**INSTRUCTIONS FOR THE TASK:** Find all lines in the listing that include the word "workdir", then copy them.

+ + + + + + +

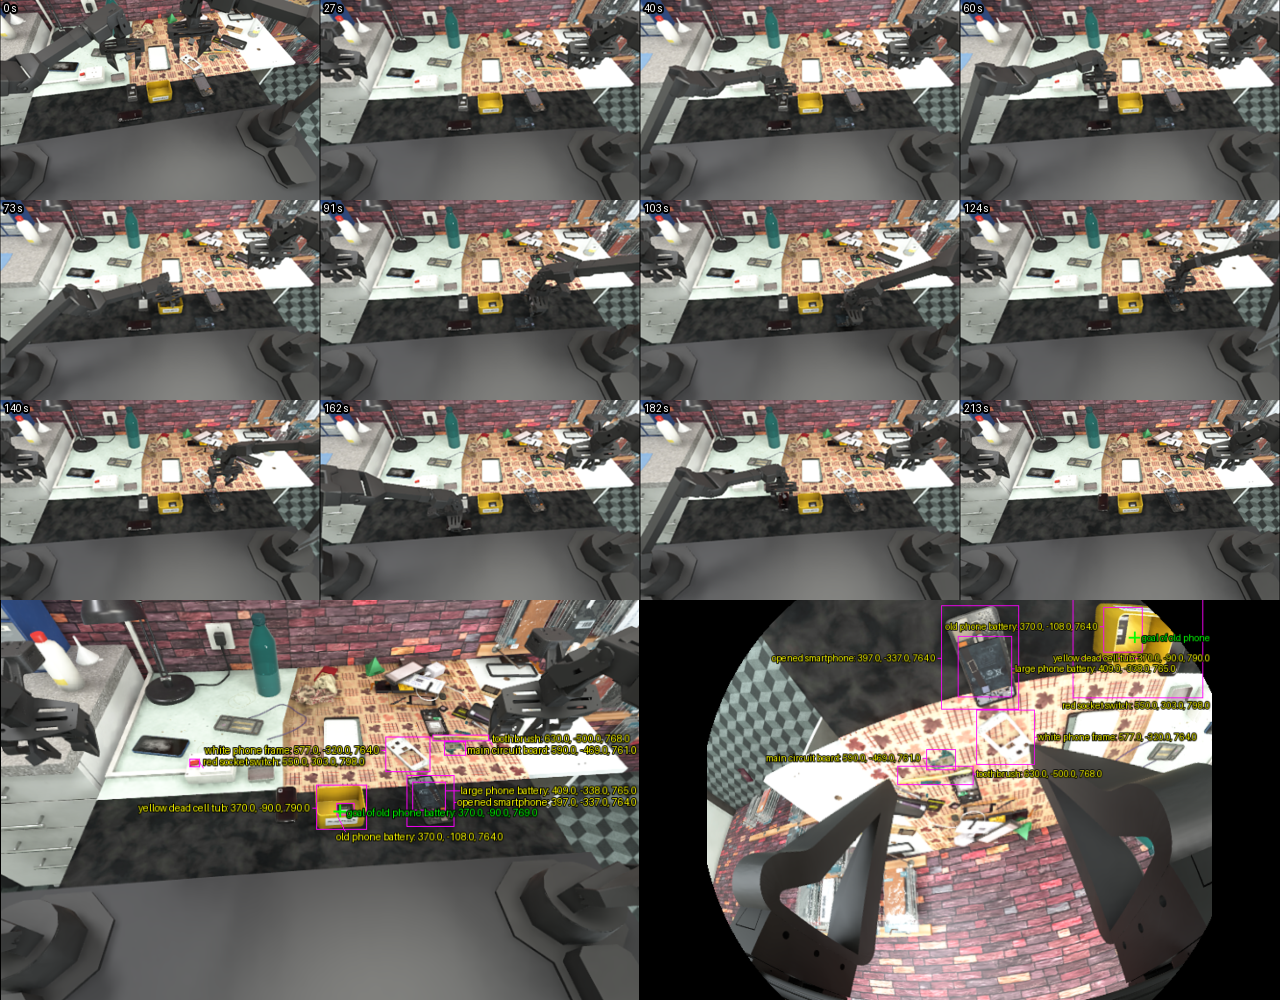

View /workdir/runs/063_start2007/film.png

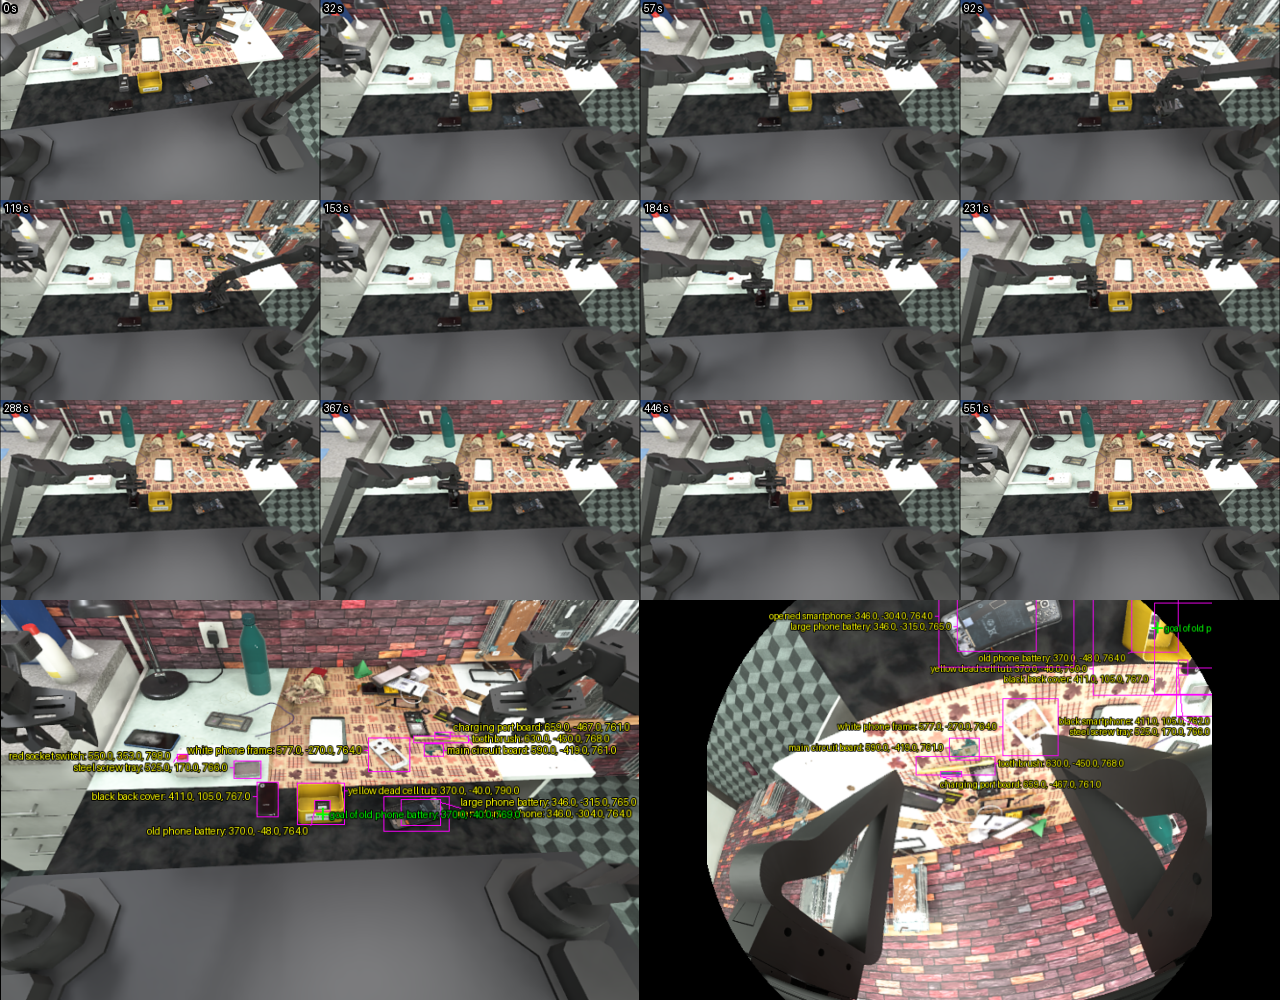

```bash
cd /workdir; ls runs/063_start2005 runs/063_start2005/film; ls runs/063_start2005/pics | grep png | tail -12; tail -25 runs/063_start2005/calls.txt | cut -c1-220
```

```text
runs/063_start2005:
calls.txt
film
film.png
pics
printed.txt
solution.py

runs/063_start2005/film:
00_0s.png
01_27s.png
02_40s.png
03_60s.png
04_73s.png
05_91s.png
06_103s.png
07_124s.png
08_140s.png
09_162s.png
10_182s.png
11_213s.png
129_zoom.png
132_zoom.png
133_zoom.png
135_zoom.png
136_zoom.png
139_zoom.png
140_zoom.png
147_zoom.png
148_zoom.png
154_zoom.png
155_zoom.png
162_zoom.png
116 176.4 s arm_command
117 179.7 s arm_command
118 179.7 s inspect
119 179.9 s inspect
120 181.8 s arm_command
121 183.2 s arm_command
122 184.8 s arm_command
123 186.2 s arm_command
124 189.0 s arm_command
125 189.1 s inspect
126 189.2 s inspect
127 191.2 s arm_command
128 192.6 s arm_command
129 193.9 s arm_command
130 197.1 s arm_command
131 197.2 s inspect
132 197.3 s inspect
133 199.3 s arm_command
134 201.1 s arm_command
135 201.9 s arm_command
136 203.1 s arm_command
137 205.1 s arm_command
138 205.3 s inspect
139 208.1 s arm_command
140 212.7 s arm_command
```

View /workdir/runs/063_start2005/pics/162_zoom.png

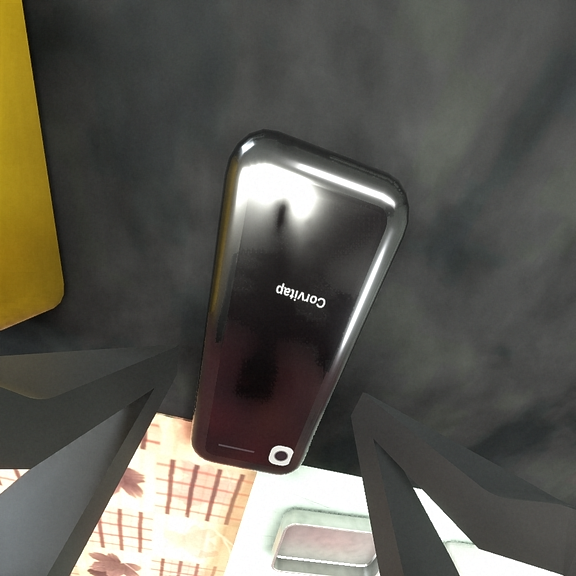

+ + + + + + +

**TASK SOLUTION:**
View /workdir/runs/063_start2007/film.png
cd /workdir; ls runs/063_start2005 runs/063_start2005/film; ls runs/063_start2005/pics | grep png | tail -12; tail -25 runs/063_start2005/calls.txt | cut -c1-220
View /workdir/runs/063_start2005/pics/162_zoom.png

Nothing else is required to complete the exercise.